Signs and symptoms of riboflavin deficiency include and are not limited to skin disorders, hair loss, reproductive disorders, sore throat, and itchy eyes. One may also have excess blood or edema of the mouth (5, 6).
Intake recommendations of riboflavin
Riboflavin can be found in many different foods such as grains, plants, and dairy products.
Individuals are recommended to consume sources of riboflavin each day as the body cannot store adequate amounts.
Research shows that adults who consume a variety of foods in their diet are likely to meet their daily riboflavin needs, however, many individuals may not and therefore require supplementation (7).
Some individuals may even choose to supplement their diet with additional riboflavin to see added benefits, such as those with chronic migraines.

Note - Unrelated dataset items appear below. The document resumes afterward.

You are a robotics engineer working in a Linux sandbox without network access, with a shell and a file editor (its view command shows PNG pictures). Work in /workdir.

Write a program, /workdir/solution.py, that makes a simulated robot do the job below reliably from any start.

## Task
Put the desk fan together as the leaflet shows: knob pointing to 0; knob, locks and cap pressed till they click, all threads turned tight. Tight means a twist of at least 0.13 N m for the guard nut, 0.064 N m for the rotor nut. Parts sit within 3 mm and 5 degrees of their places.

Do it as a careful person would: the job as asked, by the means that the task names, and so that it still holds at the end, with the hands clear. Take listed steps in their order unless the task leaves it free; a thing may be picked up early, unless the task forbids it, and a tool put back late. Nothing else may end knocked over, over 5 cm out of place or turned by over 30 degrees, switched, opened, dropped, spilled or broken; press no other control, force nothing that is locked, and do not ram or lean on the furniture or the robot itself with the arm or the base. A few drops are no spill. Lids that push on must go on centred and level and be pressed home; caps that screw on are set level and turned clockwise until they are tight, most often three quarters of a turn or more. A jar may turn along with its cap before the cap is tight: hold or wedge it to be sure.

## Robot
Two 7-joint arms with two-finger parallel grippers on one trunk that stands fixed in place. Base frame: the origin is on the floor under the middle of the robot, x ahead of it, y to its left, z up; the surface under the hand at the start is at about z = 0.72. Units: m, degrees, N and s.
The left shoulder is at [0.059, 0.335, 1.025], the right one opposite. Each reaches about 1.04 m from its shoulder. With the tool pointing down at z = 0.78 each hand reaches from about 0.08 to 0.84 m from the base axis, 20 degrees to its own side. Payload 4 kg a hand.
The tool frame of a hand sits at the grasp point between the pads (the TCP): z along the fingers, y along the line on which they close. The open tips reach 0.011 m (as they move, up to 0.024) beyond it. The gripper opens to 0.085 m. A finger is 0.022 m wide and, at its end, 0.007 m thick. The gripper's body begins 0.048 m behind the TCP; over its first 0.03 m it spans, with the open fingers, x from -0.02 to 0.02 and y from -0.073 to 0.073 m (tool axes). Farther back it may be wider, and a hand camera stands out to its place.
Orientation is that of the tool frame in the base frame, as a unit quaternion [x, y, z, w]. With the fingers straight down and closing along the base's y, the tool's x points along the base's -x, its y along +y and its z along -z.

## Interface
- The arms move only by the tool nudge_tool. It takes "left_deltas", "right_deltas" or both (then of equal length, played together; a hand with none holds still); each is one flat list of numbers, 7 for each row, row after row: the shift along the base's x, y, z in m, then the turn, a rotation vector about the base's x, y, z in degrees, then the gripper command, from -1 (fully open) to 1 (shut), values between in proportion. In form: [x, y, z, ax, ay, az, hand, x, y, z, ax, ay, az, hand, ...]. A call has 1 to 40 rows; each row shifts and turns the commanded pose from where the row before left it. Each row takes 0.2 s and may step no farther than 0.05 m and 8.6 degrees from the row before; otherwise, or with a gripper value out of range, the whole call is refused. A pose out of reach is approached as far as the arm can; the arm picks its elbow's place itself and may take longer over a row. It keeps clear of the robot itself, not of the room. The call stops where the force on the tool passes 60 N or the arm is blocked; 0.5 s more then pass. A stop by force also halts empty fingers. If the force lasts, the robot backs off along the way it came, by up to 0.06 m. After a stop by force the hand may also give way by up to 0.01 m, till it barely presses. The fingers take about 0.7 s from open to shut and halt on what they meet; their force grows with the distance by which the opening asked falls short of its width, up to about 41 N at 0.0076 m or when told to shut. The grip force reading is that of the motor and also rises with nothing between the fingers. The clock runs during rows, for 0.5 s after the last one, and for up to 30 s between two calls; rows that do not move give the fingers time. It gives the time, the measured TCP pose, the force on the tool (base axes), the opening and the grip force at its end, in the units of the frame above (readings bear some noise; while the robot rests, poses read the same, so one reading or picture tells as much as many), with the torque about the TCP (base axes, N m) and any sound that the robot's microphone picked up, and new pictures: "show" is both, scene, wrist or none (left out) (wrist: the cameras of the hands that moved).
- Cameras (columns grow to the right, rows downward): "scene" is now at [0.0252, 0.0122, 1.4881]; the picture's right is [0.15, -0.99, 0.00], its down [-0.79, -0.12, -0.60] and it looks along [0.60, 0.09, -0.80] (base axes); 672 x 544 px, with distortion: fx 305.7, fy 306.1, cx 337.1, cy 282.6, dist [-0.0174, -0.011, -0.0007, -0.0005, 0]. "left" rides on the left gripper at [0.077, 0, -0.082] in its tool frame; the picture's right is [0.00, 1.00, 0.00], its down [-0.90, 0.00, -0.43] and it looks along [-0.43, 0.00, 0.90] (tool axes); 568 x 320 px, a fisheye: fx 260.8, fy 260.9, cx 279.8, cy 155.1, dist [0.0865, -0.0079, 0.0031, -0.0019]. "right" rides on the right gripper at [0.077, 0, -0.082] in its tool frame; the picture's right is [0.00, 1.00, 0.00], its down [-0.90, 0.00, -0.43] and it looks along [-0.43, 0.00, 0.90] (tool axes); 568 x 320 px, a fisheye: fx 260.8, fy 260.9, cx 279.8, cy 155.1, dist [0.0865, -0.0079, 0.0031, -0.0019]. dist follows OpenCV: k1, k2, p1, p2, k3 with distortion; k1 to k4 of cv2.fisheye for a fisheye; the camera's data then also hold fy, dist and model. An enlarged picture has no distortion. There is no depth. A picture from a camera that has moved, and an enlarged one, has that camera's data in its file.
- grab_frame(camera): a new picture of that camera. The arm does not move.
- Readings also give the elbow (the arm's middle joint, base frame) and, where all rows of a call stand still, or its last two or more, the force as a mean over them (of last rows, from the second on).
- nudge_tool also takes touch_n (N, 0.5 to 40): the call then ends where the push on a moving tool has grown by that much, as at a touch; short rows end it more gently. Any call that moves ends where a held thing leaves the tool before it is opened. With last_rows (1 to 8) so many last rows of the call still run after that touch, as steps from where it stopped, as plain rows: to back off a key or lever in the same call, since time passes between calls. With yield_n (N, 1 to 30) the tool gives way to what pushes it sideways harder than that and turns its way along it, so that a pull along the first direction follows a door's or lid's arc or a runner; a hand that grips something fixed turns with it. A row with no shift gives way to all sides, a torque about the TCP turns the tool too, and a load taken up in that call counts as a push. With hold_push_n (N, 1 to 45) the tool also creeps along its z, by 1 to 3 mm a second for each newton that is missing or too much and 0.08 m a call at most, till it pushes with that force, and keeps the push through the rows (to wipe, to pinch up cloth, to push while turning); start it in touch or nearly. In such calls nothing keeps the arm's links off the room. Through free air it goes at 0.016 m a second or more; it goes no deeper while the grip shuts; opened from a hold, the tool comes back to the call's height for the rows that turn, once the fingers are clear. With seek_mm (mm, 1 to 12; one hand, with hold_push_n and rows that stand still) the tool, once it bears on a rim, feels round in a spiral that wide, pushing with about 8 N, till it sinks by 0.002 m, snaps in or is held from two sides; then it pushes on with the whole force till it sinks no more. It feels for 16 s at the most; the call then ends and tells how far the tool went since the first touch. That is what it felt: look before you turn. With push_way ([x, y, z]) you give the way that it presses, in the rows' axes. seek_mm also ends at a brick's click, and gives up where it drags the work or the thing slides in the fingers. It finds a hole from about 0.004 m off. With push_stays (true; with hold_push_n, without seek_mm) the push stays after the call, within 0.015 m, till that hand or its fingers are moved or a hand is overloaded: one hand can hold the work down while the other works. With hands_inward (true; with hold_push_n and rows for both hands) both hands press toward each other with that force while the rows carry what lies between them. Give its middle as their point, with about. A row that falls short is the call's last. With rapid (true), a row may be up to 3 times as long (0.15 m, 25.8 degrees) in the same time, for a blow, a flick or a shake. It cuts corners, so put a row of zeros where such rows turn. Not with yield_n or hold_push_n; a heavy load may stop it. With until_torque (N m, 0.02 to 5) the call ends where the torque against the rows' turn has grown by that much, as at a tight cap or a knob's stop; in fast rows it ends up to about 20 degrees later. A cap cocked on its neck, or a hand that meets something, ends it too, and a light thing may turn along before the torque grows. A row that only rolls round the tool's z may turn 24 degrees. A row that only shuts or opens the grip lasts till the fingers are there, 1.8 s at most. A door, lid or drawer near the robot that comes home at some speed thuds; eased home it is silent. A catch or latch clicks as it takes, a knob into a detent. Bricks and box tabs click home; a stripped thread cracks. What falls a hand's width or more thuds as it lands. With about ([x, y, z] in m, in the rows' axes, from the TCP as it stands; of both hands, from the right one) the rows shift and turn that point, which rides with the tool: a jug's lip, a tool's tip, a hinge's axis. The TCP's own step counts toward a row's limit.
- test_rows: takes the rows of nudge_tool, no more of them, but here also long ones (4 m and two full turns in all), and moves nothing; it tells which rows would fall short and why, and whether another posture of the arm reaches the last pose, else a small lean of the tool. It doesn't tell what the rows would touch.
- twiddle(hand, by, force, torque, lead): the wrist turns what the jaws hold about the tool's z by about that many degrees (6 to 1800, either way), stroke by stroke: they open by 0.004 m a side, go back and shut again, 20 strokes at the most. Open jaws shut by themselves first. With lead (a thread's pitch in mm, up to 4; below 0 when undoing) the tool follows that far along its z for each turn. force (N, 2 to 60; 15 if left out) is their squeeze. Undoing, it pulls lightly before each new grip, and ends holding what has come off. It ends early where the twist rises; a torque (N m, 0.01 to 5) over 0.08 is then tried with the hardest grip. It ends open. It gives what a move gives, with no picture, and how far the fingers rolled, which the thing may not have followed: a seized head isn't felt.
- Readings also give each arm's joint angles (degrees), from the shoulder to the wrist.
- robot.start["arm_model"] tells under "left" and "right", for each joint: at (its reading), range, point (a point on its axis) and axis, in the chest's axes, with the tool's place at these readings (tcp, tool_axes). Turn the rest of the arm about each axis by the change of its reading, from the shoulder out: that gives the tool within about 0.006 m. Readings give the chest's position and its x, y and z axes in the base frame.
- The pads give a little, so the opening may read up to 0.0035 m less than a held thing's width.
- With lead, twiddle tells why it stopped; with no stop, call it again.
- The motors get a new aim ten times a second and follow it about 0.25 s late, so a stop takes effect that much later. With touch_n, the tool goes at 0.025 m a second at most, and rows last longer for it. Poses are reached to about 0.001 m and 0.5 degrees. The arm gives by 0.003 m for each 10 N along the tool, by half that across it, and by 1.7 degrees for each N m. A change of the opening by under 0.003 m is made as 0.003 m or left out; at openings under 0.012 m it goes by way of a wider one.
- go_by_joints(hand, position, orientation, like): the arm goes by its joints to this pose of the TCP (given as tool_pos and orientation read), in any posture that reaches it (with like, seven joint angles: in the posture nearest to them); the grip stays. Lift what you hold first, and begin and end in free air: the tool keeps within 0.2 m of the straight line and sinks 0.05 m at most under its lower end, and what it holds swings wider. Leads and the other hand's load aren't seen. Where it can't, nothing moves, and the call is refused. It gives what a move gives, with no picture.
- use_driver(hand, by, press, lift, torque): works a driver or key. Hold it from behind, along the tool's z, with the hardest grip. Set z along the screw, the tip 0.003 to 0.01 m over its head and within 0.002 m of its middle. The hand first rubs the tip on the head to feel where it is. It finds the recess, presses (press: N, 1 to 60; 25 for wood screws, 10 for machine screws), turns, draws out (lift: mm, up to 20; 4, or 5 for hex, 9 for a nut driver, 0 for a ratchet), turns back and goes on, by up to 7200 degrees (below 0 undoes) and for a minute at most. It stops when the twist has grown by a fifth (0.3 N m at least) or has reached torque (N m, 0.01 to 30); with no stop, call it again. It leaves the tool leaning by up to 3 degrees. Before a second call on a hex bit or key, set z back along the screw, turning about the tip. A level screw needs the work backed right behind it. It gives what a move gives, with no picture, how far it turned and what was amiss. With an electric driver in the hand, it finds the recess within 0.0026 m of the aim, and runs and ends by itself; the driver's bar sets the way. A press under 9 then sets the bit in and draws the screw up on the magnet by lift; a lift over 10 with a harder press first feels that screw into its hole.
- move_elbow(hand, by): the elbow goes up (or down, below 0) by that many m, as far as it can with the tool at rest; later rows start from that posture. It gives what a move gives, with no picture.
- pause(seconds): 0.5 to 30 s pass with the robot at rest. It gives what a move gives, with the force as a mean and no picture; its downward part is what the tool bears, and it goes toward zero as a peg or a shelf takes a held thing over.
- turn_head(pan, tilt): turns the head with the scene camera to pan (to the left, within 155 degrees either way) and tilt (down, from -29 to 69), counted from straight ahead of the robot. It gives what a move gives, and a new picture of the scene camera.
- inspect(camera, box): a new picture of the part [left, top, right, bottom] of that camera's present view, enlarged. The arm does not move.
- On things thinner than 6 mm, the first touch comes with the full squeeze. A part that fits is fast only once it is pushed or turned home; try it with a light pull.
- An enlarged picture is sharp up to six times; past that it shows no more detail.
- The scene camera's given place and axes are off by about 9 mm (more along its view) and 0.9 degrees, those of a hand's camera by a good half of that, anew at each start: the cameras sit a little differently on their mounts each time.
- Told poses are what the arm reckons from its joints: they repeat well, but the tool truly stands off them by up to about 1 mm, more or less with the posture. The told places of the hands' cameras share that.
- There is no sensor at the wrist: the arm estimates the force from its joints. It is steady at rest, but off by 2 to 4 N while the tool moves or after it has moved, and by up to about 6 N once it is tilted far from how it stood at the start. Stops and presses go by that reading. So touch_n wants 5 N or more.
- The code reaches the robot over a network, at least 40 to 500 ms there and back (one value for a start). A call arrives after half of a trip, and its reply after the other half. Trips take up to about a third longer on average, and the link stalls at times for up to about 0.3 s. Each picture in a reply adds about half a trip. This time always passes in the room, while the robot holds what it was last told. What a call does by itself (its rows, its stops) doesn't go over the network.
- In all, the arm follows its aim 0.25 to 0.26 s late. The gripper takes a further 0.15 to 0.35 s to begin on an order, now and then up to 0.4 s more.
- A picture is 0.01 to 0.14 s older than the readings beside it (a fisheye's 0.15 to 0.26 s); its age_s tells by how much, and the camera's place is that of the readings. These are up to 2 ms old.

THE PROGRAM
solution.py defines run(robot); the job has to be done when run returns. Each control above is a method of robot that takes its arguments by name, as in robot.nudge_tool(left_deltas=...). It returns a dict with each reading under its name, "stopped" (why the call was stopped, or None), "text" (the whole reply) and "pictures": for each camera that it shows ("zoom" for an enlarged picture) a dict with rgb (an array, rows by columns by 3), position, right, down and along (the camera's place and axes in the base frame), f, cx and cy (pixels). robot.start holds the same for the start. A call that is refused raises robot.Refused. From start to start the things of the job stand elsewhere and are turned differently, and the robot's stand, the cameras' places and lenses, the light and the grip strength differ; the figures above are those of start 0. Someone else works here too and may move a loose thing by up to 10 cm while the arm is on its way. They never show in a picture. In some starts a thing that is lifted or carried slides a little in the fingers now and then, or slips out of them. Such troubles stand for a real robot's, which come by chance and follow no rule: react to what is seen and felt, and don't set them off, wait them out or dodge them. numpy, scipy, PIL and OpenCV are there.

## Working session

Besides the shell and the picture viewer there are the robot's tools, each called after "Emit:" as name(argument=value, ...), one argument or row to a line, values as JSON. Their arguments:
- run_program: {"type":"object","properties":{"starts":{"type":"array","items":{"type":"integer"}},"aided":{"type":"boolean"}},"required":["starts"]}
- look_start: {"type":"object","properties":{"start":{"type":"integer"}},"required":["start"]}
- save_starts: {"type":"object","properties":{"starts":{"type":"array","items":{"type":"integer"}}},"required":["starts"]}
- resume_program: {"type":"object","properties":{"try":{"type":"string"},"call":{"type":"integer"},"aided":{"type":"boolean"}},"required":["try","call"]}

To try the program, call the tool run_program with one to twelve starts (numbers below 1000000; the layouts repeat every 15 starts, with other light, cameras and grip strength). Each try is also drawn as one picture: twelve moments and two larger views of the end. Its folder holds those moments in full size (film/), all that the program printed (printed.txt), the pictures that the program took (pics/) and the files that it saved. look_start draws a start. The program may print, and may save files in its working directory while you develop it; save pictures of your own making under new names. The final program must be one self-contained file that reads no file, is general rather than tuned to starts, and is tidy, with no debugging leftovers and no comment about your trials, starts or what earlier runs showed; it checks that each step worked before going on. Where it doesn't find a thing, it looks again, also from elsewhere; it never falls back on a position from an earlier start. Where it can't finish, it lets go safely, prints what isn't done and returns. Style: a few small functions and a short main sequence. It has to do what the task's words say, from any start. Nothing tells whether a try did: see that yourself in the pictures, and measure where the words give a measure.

Riboflavin as a supplement can be taken in many forms such as pill or capsule.
One of the most common doses as a stand-alone supplement is in a 400 mg dose.
Taking riboflavin supplements with food influences how much the body absorbs.
Riboflavin is essential to many functions within the body such as neuroprotection and reduction of oxidative stress, both of which contribute to promote brain health.
Riboflavin helps to decrease many disease states involving the brain such as Alzheimer’s and dementia and it can also be utilized to decrease migraines.
Some populations are especially at risk of deficiency such as the elderly or pregnant women.
Those with high levels of homocysteine in the blood or with chronic migraines may benefit from the health functions of riboflavin supplementation.